11 ottobre: sciopero nazionale per il clima lanciato da Friday’s For Future Italia. Una mobilitazione che può assumere un valore politico ancora superiore dato il contesto in cui è inserita: la nuova Commissione Europea si è tolta, infatti, la maschera “green” e ha dato priorità alle manovre di guerra contro la Federazione Russa e la Cina (vedi articolo de l’Indipendente “La nuova Commissione Europea affossa il Green Deal e la transizione ecologica”). C’è quindi la possibilità di unire ancor di più la lotta contro il collasso ambientale alla lotta contro la Terza guerra mondiale, perché è ormai evidente che i responsabili sono i medesimi.

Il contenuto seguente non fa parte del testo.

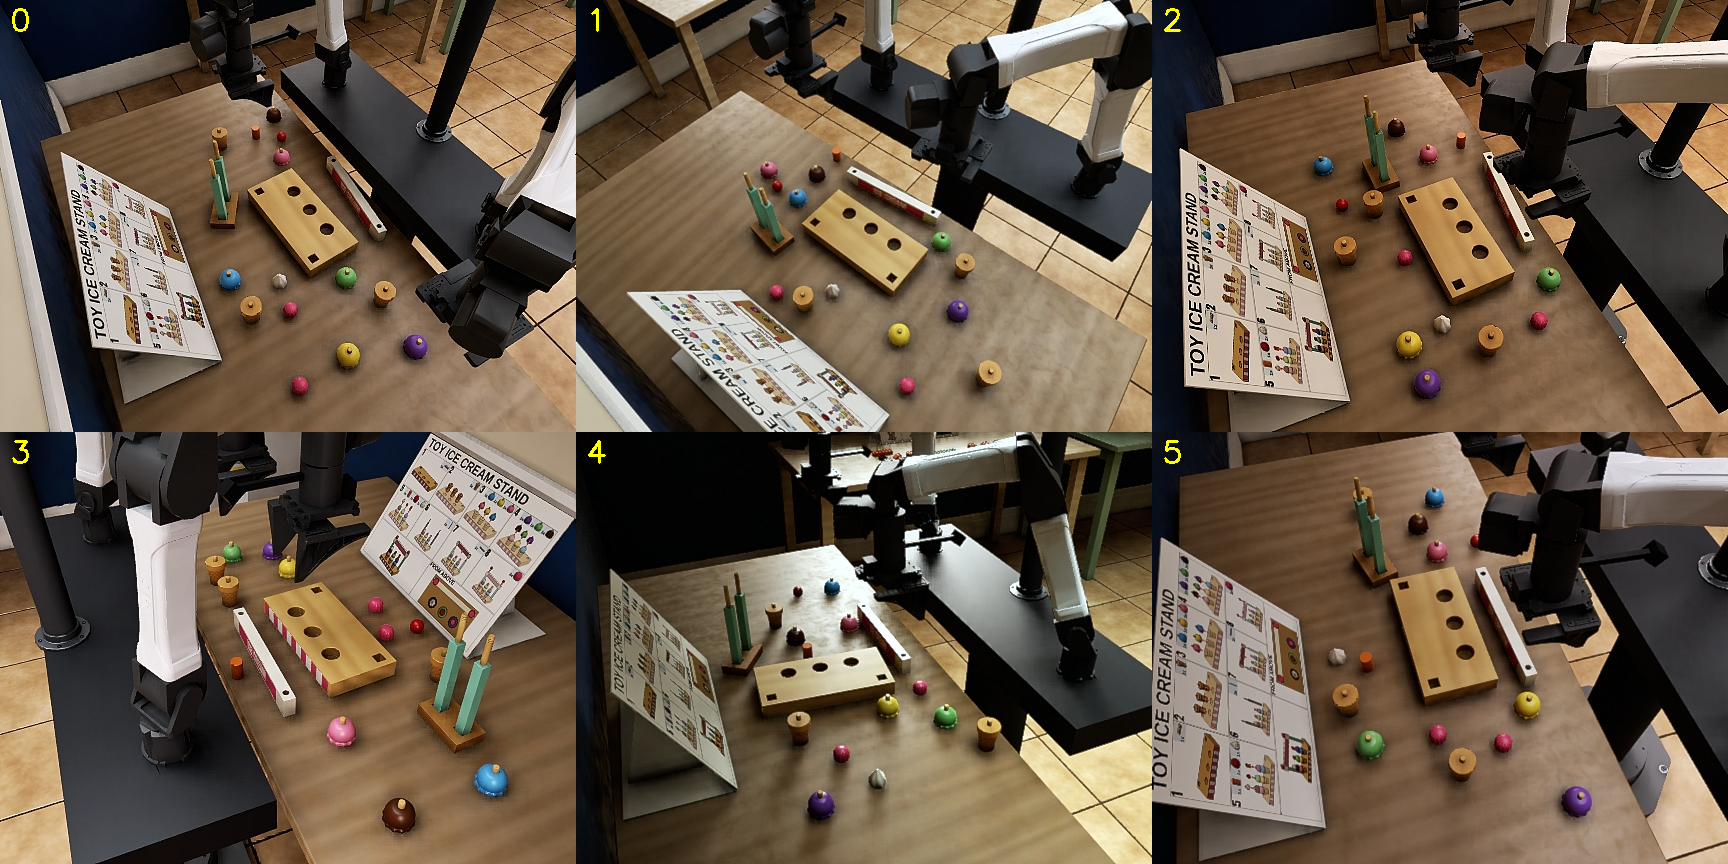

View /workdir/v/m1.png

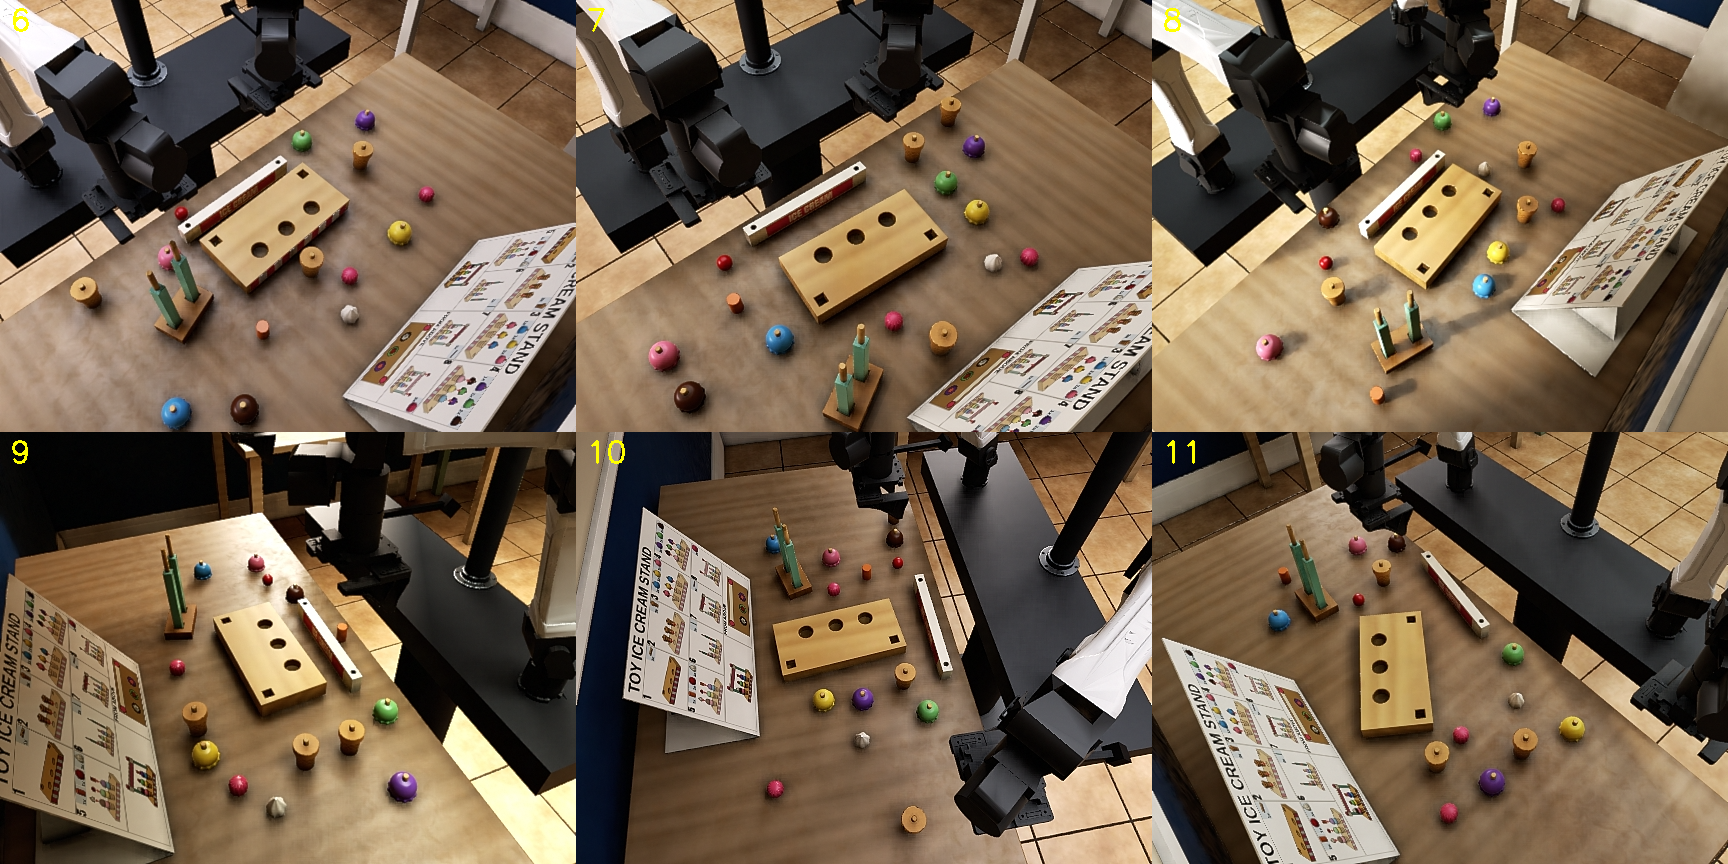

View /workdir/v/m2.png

12 ottobre: manifestazione nazionale a Roma contro la situazione precaria degli insegnanti e il modello di scuola che la crea e la alimenta. Promossa dal movimento nazionale degli insegnanti precari “Educazione Senza Prezzo” (Esp), ha subito visto l’adesione di diverse organizzazioni e sigle sindacali anche in ambito studentesco come Opposizione Studentesca d’Alternativa, Cambiare Rotta e Link-Coordinamento universitario.
15 novembre: giornata di agitazione studentesca a livello nazionale promossa dal coordinamento nazionale di Rete della Conoscenza contro il modello scolastico e universitario, figlio dei governi delle Larghe Intese che si sono succeduti finora (di cui il governo Meloni è solo l’ultimo in ordine di tempo). Da sempre i sindacati studenteschi denunciano le conseguenze nefaste di tale modello, ma nessun governo ha mai ascoltato le istanze degli studenti che invece vogliono decidere, assieme agli insegnanti e al personale Ata, cosa fare delle loro scuole e università.